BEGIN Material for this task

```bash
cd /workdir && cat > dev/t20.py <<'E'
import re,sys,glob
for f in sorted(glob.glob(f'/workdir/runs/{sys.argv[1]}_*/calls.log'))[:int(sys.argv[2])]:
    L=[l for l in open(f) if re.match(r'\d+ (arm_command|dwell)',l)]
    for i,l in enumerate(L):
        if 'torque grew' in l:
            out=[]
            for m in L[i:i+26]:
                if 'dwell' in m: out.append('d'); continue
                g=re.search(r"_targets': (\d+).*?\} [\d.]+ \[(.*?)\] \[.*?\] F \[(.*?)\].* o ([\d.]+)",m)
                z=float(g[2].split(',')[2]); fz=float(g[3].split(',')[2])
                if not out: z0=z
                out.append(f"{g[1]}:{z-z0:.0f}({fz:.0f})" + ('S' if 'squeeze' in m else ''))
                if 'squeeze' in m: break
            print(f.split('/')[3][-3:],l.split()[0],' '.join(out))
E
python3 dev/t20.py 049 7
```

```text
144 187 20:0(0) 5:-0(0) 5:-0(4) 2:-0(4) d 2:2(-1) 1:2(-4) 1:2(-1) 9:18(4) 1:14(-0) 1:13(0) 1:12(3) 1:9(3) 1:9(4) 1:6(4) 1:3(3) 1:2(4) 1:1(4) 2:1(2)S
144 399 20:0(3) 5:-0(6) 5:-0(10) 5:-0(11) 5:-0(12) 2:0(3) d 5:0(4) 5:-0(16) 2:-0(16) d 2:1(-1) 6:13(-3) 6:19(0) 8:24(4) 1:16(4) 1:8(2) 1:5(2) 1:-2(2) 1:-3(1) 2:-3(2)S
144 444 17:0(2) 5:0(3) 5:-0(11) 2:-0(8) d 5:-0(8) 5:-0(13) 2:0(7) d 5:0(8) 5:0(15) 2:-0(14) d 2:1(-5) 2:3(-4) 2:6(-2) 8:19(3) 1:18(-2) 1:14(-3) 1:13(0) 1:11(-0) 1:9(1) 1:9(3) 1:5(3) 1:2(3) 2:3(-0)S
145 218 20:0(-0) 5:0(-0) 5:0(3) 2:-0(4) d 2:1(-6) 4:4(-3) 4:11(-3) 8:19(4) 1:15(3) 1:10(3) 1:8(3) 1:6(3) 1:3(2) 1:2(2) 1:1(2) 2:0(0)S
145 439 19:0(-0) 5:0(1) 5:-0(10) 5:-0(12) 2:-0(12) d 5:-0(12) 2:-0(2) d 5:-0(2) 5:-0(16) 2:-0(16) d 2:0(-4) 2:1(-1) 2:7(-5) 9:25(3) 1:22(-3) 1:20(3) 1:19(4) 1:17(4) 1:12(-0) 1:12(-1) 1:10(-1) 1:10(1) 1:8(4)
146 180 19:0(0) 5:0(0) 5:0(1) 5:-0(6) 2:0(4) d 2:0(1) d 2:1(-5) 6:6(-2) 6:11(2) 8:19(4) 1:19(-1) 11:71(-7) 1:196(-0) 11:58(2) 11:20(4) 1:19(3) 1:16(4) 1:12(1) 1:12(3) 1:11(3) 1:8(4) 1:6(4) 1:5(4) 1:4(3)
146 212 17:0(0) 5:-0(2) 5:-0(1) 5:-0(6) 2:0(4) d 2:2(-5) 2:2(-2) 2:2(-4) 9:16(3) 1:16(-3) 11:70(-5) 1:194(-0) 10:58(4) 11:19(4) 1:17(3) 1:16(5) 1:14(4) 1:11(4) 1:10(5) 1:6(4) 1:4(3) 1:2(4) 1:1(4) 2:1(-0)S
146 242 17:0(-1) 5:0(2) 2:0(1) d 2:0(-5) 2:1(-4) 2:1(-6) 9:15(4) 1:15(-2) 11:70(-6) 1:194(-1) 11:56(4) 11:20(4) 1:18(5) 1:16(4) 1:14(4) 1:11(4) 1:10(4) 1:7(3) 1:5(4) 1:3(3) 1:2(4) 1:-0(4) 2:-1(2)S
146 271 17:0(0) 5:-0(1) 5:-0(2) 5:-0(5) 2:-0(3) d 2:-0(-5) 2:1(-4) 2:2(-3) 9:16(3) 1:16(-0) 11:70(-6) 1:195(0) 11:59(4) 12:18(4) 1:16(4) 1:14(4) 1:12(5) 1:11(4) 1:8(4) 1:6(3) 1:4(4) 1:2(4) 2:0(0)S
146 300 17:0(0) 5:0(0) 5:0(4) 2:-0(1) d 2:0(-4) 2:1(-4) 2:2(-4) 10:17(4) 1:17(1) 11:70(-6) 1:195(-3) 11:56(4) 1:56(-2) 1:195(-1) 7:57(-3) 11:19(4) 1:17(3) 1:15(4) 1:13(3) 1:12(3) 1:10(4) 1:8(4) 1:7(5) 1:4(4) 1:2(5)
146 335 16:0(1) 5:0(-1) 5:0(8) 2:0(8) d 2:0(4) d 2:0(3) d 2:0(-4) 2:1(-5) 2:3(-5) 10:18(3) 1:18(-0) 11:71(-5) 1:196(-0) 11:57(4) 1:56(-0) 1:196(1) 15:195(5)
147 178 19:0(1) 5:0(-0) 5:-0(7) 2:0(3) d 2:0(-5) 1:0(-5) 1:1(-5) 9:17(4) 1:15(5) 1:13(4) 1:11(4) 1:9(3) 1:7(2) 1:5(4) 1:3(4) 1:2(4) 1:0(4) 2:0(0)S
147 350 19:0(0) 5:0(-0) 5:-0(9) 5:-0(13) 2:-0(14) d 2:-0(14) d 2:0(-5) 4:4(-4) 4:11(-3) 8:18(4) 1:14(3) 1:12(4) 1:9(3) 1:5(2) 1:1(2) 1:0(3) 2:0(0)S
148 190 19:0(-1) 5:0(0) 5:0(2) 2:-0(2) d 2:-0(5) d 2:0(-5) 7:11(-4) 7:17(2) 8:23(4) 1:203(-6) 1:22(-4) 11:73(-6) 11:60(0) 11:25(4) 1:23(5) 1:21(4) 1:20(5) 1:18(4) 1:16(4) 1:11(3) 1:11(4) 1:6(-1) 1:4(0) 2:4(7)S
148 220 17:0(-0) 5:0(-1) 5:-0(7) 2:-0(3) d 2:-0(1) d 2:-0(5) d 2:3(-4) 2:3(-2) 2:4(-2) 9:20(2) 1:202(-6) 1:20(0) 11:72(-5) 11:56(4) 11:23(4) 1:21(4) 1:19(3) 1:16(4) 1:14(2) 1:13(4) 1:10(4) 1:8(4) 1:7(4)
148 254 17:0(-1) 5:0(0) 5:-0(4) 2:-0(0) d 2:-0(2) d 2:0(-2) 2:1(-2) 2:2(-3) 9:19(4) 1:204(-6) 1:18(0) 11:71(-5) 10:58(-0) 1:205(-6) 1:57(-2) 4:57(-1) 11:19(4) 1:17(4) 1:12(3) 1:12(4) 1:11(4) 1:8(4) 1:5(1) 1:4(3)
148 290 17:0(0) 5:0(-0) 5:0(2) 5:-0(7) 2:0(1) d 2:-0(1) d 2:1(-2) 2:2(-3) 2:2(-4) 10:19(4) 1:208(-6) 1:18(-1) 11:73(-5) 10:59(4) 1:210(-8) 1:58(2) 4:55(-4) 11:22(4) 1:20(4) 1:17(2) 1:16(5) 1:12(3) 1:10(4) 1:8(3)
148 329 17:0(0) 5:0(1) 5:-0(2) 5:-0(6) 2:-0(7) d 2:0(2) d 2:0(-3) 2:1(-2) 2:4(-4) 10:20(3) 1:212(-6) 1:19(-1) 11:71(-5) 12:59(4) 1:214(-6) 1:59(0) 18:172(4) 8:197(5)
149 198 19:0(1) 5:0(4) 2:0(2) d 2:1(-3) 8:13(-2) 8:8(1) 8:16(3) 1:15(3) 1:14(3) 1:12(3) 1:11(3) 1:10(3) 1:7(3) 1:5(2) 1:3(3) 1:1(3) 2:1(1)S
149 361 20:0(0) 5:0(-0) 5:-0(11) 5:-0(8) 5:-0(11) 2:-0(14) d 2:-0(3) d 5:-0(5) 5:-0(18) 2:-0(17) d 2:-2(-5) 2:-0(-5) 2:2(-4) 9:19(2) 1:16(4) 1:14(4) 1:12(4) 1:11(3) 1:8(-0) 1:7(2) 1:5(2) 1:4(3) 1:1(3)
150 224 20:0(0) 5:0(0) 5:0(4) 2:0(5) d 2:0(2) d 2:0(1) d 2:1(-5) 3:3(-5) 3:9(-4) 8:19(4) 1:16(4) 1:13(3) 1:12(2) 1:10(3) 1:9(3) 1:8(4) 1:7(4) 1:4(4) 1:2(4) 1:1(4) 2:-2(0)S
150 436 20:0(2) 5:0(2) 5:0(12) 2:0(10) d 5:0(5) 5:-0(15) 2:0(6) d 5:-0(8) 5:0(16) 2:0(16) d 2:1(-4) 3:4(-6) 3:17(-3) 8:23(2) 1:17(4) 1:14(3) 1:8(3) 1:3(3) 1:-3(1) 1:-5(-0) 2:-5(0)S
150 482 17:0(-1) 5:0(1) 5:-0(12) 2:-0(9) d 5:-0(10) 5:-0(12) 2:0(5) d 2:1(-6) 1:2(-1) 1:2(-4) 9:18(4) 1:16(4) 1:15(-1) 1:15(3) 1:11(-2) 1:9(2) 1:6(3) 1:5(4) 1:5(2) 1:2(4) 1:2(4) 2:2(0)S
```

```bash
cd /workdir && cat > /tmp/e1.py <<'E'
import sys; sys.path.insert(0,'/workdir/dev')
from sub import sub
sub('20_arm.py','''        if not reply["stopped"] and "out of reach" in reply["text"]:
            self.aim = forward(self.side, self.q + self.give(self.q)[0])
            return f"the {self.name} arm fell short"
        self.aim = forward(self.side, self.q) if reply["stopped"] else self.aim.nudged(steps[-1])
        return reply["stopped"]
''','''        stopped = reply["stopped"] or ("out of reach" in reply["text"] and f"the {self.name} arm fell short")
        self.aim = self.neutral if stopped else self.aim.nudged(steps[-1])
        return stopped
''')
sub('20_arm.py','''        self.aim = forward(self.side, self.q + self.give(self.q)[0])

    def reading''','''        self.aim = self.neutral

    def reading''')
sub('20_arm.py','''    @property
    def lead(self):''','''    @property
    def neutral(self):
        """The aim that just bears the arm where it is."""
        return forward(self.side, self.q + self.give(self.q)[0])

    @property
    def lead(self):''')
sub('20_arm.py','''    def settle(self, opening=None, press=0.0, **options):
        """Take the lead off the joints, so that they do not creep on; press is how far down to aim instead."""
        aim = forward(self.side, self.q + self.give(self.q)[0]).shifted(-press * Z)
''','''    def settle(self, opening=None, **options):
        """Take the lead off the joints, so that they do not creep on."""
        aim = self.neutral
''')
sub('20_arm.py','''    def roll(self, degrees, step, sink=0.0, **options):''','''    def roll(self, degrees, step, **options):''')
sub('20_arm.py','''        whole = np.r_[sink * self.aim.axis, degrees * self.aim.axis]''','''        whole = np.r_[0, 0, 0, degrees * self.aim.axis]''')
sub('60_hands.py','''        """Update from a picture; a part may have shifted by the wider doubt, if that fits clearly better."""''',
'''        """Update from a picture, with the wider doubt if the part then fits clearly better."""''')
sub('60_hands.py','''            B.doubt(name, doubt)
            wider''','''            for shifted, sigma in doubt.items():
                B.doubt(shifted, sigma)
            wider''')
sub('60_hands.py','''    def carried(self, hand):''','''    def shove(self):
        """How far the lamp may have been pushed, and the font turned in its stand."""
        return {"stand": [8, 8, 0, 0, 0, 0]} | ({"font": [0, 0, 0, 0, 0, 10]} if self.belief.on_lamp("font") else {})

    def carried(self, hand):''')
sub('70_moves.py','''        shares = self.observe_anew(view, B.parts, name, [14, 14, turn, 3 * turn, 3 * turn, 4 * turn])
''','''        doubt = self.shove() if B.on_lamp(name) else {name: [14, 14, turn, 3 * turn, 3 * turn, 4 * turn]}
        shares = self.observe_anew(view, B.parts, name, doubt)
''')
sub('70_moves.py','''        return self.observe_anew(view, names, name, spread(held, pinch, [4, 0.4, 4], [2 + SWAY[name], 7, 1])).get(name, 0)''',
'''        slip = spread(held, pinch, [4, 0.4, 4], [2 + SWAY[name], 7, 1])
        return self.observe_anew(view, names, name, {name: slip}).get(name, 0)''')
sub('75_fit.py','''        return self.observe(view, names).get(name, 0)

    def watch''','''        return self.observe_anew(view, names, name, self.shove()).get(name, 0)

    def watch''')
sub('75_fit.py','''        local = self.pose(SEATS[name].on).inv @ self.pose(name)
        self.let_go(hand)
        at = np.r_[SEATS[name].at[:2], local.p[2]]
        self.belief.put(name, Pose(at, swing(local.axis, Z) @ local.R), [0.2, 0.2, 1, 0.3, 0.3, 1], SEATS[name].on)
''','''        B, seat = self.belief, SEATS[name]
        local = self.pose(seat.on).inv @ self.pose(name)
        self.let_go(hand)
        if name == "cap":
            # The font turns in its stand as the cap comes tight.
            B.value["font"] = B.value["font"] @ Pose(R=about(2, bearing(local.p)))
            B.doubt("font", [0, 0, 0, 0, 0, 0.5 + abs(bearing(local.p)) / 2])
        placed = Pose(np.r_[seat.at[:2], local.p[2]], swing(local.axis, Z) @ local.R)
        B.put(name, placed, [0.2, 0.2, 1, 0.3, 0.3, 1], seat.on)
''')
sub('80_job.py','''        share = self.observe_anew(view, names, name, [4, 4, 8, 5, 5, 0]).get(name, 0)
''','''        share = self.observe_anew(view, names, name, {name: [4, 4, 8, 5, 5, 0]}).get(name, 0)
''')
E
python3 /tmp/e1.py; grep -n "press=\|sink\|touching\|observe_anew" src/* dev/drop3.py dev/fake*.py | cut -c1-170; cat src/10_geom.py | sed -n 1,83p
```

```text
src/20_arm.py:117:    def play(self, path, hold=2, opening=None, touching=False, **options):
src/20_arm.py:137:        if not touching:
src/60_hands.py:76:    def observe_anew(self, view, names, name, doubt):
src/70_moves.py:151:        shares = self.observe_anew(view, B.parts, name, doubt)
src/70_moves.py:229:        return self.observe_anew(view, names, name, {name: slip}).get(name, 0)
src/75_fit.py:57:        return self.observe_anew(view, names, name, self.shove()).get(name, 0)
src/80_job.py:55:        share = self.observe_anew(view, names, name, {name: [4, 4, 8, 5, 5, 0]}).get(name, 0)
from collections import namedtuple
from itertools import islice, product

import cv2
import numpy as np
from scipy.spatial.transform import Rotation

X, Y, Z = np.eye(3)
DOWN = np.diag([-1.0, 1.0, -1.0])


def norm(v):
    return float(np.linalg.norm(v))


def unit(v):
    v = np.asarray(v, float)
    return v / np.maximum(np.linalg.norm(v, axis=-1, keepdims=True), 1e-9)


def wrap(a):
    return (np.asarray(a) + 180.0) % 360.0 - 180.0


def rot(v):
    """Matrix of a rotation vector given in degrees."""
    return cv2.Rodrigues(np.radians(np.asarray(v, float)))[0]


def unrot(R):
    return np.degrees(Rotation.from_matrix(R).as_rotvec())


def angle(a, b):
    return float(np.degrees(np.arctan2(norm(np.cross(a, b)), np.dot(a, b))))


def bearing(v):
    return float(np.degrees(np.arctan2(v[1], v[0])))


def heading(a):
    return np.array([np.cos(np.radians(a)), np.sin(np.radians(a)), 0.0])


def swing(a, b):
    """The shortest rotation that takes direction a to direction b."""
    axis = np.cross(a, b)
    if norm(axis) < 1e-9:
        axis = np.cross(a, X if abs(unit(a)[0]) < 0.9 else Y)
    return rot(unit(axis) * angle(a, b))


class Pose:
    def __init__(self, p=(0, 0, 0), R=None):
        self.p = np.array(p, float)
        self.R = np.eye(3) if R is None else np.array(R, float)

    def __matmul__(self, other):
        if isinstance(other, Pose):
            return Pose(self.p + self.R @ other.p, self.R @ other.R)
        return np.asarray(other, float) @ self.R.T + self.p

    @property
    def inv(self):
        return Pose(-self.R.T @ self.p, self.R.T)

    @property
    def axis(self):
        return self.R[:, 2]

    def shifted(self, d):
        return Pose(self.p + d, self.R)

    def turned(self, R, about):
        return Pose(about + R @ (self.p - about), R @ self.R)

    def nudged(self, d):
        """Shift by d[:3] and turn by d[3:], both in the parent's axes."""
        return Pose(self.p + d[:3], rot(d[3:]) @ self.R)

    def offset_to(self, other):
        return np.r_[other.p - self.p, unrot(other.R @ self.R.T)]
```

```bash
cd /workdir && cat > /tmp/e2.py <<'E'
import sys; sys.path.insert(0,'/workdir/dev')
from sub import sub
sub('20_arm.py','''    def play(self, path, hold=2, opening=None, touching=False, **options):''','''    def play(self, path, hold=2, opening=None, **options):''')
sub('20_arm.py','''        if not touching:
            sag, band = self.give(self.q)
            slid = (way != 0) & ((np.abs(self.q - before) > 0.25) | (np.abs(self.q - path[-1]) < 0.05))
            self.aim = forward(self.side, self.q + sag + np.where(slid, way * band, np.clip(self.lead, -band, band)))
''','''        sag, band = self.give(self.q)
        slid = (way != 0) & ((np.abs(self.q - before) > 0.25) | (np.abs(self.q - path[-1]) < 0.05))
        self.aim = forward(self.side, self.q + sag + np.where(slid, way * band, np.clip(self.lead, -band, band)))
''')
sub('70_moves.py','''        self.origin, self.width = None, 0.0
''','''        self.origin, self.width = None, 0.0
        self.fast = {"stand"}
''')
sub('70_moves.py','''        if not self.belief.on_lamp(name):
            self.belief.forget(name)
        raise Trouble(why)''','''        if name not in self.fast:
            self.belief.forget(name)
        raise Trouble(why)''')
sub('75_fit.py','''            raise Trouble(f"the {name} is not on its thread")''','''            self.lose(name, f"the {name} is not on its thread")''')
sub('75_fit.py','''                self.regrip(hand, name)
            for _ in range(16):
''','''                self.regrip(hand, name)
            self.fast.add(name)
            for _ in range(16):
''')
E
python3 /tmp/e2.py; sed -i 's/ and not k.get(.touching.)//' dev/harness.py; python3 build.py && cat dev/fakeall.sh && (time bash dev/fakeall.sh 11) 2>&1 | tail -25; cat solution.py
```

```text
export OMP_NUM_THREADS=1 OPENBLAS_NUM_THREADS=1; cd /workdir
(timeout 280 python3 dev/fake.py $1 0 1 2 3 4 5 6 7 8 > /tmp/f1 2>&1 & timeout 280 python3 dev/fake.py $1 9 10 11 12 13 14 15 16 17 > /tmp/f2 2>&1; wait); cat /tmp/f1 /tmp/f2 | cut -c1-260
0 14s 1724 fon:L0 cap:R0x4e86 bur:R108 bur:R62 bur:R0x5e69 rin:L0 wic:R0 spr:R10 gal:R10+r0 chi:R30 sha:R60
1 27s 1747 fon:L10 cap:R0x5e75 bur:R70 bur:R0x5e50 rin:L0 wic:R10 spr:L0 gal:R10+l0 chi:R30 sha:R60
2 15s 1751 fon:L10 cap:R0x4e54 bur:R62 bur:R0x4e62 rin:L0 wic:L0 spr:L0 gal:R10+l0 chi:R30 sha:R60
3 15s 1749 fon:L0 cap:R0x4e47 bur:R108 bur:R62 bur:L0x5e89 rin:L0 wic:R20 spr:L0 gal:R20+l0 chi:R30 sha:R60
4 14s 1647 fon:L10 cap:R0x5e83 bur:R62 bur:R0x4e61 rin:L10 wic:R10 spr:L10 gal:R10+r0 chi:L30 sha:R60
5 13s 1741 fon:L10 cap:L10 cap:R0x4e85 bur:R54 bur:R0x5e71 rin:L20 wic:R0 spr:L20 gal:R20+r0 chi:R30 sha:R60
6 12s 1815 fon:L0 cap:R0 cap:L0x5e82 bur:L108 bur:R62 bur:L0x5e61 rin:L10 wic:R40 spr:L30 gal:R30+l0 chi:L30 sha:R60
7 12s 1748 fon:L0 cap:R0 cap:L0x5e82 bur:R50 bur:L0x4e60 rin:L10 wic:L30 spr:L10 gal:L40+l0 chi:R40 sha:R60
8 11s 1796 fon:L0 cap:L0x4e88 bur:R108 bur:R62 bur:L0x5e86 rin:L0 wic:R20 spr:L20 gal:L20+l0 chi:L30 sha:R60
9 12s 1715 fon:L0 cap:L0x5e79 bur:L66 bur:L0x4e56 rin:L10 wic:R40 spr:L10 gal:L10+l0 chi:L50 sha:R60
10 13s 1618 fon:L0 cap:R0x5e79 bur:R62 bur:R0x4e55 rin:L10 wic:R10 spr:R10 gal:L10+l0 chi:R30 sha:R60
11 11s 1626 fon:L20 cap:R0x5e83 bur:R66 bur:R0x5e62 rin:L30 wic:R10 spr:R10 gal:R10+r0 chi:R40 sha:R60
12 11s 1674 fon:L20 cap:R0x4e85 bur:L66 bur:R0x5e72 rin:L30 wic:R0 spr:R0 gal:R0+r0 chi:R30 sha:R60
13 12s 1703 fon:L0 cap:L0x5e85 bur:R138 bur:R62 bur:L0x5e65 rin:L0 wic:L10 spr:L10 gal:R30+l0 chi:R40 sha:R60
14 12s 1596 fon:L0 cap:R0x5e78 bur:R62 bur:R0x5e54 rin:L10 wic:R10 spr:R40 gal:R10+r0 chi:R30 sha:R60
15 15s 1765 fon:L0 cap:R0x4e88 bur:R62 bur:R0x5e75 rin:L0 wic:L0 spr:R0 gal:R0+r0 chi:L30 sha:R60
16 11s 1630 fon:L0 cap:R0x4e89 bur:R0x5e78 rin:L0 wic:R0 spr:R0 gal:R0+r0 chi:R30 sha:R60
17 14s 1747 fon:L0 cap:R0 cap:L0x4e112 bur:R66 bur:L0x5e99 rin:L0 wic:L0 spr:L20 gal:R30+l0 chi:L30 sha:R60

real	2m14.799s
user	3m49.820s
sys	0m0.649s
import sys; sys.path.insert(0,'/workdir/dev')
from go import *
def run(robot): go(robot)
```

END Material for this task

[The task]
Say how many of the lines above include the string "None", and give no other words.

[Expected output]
8